(May 19, 2023)

Executive Summary

Fentanyl is a potent opioid pain medication that is extensively used in the ED to manage severe acute pain and as premedication to intubation preparation. It is primarily administered intravenously (IV)(3).

• In the ED is usually preferred over other opioids (eg. morphine) due to its higher potency,  faster onset of action, and shorter duration of action. This makes it useful to precisely titrate dosing in the acute setting. Additionally, it has a safer hemodynamic profile than morphine, causing less hypotension or cardiac instability (1, 10).

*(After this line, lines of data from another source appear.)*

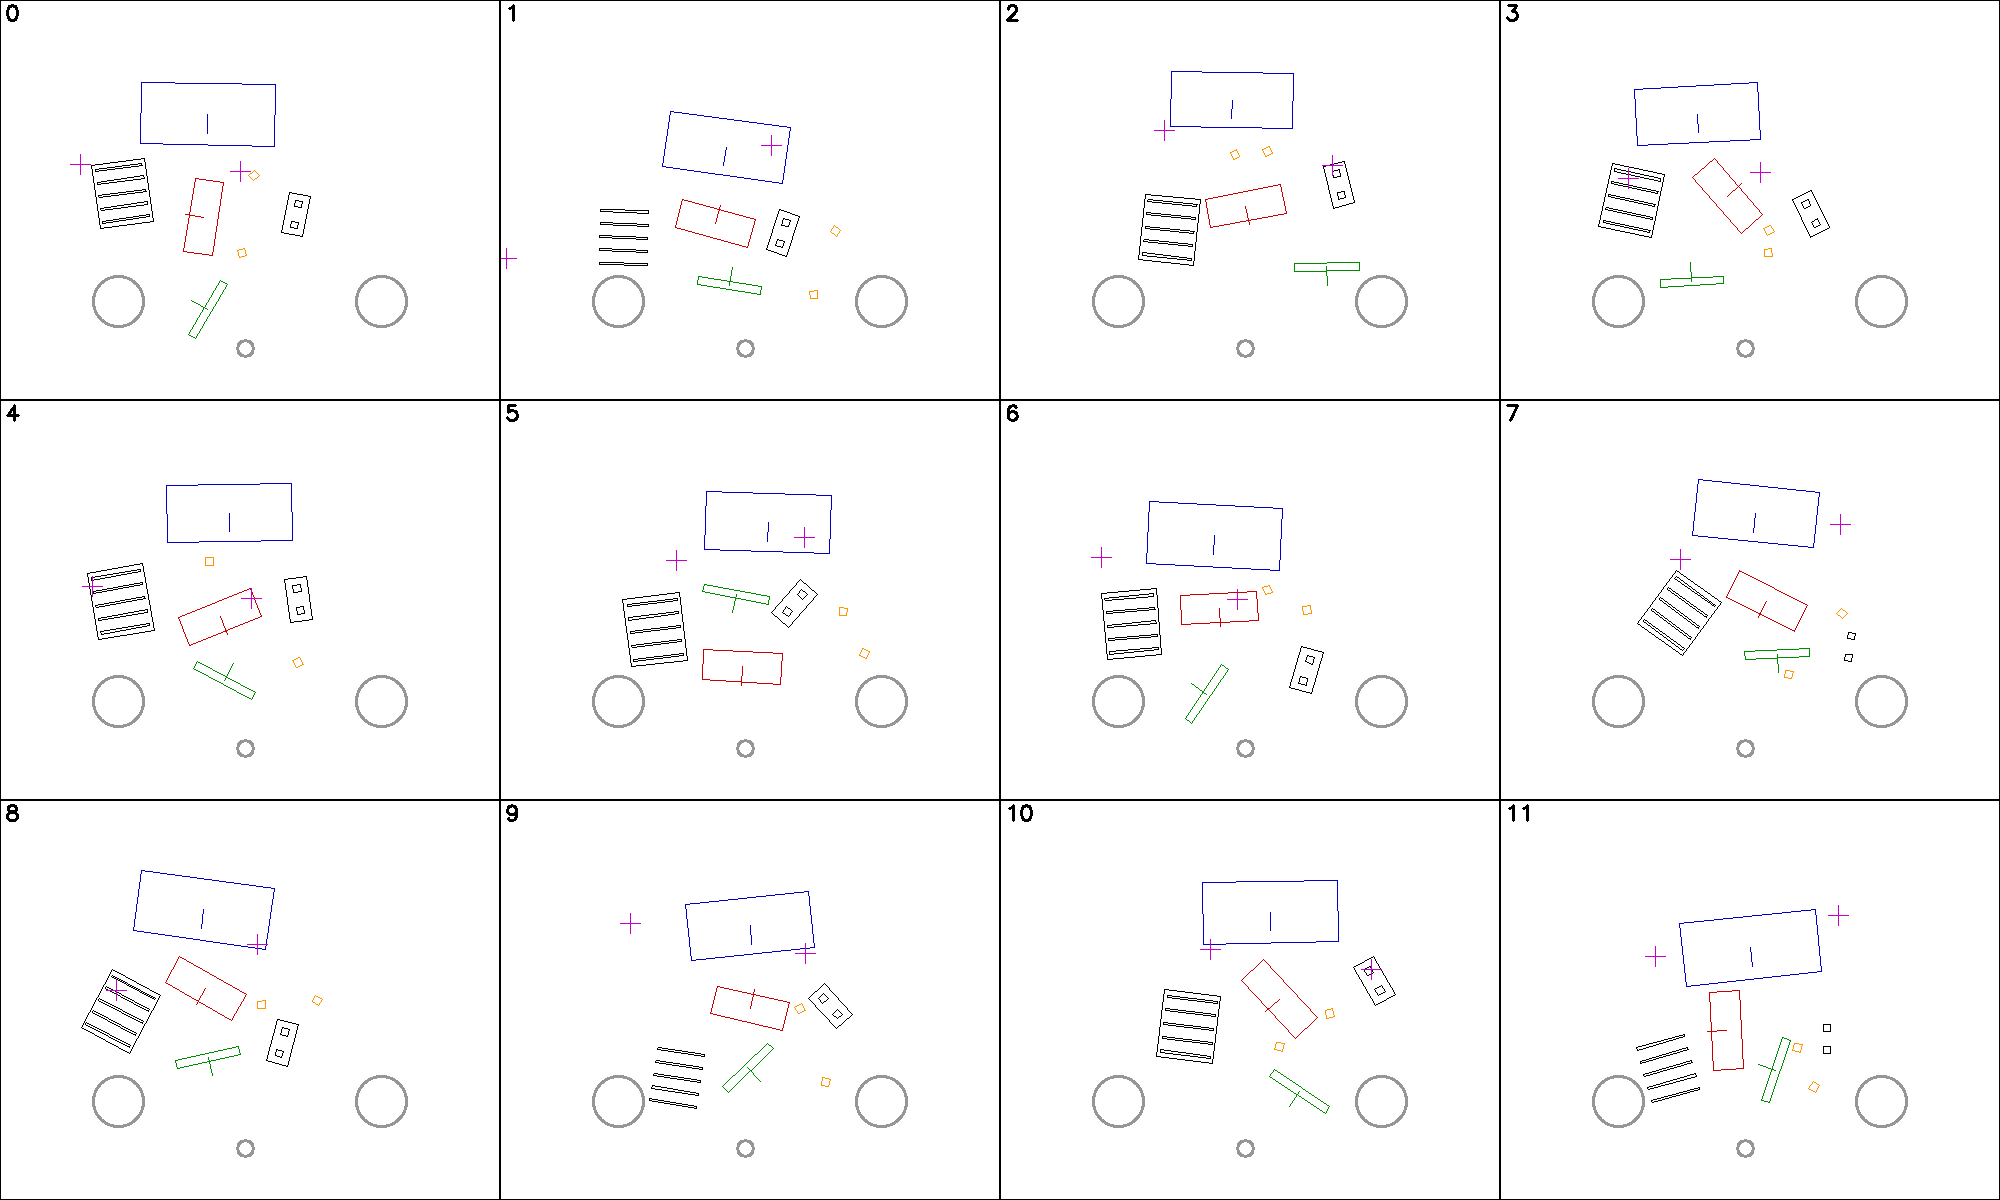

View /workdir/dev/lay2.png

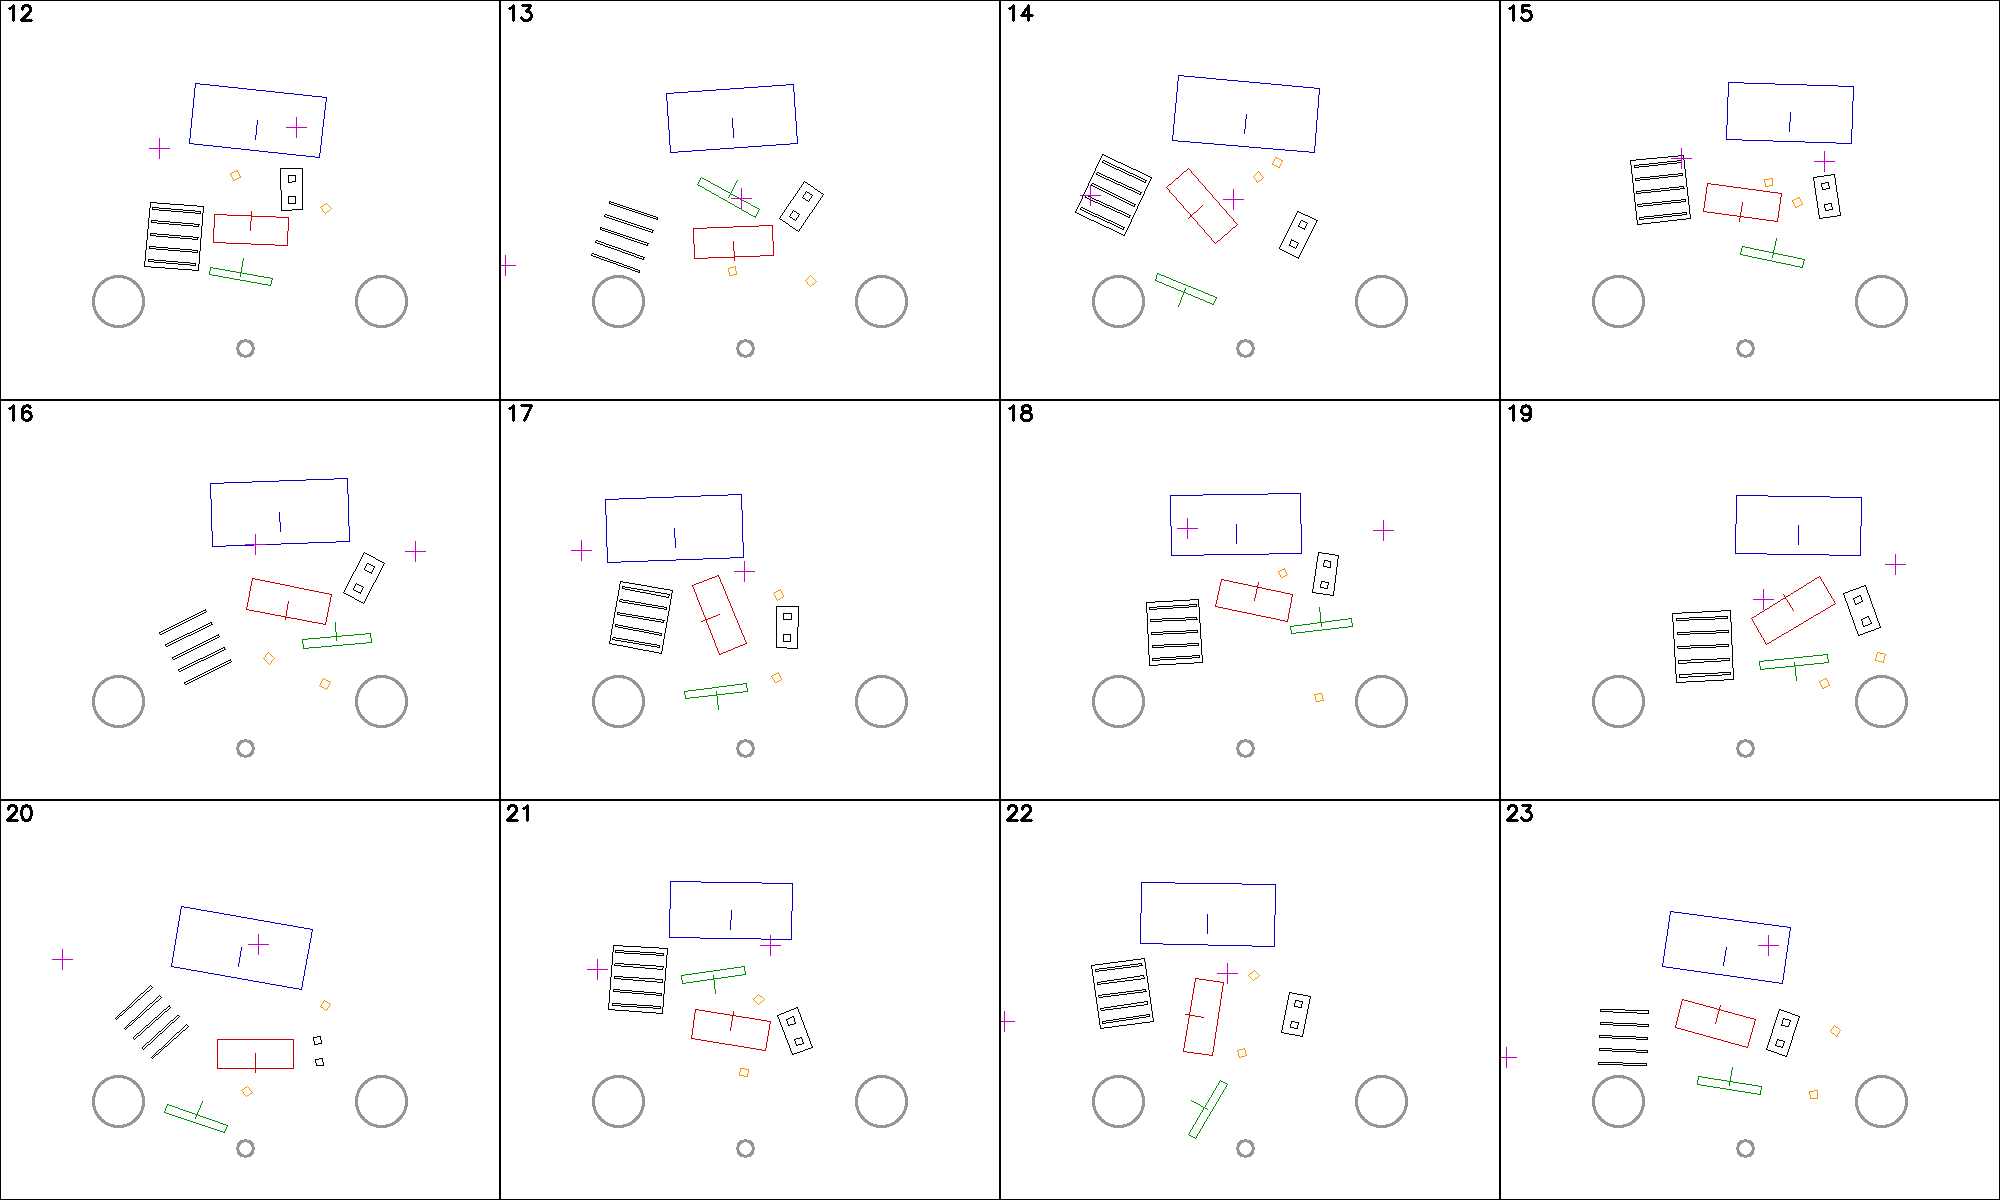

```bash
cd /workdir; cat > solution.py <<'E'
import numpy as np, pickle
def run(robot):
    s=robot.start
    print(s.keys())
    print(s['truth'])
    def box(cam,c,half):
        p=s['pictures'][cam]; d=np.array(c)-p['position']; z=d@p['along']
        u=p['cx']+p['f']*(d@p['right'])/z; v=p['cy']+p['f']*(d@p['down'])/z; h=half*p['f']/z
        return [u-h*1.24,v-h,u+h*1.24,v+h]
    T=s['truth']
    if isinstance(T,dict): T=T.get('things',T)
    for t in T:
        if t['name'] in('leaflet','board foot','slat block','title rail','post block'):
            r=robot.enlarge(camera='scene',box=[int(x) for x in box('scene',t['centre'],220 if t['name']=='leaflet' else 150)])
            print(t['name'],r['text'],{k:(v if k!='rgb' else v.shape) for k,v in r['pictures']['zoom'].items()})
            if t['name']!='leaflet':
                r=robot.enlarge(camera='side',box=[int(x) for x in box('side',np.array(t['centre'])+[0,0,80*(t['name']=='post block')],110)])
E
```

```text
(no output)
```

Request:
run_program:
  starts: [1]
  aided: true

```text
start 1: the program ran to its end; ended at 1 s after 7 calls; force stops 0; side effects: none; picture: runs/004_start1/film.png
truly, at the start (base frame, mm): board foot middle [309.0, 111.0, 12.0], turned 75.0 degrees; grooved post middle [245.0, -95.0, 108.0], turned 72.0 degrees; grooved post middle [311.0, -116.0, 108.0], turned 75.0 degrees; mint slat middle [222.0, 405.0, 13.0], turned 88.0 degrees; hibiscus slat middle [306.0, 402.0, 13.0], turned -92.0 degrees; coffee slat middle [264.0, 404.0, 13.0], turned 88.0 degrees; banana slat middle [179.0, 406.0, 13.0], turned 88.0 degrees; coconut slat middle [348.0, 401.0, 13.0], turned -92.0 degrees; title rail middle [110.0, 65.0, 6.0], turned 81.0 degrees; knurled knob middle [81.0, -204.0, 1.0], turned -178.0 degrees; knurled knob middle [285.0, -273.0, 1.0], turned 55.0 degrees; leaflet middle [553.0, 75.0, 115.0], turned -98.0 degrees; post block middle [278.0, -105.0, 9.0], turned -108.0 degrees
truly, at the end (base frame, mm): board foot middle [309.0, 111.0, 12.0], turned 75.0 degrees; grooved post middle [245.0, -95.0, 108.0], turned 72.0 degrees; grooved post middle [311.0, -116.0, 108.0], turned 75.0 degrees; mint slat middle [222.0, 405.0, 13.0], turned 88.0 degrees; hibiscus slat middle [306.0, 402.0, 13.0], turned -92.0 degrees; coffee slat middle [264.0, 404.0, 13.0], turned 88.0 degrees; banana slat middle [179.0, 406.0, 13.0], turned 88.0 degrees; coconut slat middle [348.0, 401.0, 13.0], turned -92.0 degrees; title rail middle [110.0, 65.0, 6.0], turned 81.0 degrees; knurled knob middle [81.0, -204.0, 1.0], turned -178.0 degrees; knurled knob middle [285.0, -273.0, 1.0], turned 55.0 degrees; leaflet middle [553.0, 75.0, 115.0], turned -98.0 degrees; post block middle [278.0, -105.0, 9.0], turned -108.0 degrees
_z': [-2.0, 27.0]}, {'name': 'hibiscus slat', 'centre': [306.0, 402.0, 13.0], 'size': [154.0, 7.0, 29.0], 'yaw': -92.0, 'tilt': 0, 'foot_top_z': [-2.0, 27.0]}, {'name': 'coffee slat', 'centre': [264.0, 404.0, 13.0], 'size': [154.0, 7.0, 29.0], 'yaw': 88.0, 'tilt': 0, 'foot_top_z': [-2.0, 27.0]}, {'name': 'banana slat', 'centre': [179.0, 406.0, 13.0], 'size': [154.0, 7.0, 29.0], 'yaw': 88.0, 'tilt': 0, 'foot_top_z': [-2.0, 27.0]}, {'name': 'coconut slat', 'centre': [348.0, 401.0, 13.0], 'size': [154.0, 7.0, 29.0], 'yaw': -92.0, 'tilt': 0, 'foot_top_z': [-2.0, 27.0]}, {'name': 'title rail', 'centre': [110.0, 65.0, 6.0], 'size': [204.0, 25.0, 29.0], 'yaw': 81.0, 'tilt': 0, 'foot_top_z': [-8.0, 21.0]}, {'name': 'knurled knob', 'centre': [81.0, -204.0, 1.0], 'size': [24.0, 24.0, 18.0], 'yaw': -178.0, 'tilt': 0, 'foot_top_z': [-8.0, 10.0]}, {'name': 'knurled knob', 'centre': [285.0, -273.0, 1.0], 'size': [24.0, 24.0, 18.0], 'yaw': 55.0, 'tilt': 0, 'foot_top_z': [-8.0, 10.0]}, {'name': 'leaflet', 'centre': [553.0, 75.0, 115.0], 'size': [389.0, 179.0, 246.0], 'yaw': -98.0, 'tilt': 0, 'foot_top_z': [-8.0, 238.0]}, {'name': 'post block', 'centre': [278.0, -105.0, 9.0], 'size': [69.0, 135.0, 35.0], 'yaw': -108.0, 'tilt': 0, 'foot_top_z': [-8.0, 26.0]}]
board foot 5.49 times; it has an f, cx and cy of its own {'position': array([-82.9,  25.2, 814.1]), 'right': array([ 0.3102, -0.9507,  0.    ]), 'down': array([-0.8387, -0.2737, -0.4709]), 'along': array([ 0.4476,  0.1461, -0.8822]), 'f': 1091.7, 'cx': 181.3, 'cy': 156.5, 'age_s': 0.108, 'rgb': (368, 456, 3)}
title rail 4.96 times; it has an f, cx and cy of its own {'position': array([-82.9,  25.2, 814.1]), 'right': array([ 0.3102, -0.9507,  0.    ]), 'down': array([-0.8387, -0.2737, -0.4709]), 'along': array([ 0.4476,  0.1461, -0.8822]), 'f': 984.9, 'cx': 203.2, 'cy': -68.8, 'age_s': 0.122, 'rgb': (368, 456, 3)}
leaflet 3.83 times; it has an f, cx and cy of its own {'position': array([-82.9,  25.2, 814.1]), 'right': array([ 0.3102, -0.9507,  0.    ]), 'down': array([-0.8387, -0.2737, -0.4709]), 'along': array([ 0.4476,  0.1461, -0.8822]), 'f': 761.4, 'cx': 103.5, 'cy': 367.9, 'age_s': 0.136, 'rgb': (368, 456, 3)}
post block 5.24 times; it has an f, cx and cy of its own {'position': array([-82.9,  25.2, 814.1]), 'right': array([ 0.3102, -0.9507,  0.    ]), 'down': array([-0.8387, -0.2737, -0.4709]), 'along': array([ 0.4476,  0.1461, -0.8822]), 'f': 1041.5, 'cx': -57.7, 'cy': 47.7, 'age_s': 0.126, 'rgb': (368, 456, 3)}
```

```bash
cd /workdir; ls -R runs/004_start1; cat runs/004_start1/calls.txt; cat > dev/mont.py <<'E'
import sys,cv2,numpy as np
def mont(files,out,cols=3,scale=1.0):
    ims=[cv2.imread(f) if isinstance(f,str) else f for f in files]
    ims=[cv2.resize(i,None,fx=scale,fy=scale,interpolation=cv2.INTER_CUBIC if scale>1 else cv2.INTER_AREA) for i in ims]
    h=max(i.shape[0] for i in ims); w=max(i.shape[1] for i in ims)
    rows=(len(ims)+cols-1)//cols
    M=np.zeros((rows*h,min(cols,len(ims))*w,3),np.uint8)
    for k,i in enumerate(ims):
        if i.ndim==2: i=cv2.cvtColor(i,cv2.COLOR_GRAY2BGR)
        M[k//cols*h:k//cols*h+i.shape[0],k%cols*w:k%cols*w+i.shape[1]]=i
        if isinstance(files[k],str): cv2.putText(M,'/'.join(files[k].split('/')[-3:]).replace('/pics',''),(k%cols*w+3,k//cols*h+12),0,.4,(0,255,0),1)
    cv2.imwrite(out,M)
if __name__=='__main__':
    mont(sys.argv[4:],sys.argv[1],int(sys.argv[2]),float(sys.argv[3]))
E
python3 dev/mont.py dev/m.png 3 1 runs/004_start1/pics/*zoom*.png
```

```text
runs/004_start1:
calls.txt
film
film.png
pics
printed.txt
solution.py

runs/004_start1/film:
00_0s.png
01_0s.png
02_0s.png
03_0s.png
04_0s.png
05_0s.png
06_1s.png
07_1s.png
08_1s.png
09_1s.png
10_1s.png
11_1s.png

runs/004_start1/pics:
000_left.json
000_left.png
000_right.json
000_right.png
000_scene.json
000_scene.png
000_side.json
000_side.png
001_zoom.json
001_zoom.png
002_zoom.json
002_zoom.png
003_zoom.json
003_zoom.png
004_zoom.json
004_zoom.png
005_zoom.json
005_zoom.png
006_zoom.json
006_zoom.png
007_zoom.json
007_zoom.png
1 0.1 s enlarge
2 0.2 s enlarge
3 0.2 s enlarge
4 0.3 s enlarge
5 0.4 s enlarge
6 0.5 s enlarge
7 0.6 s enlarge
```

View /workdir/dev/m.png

• Other frequent indications include fentanyl as the analgesic component for analgosedation during painful procedures and mechanical ventilation. 

• ⚠ Cautions summary: 

  • High risk of respiratory depression (black box warning) and other adverse effects (6, 21); it should be used with caution, monitoring closely for respiratory depression, hypotension, sedation and other adverse effects. Providers should also be aware that alterations in respiratory rate and ventilation may last longer than the analgesic effects (8).

  • High risk of addiction and overdose (black box warning; 21): Its use should be limited to the management of short-term acute pain and critical care support (5).
    
    

Adult dose for moderate to severe pain: (7, 21)

1 mcg/kg/dose (usually 50-100 mcg) IV. 

• Repeat in 1 to 2 hours as needed (label recommendation).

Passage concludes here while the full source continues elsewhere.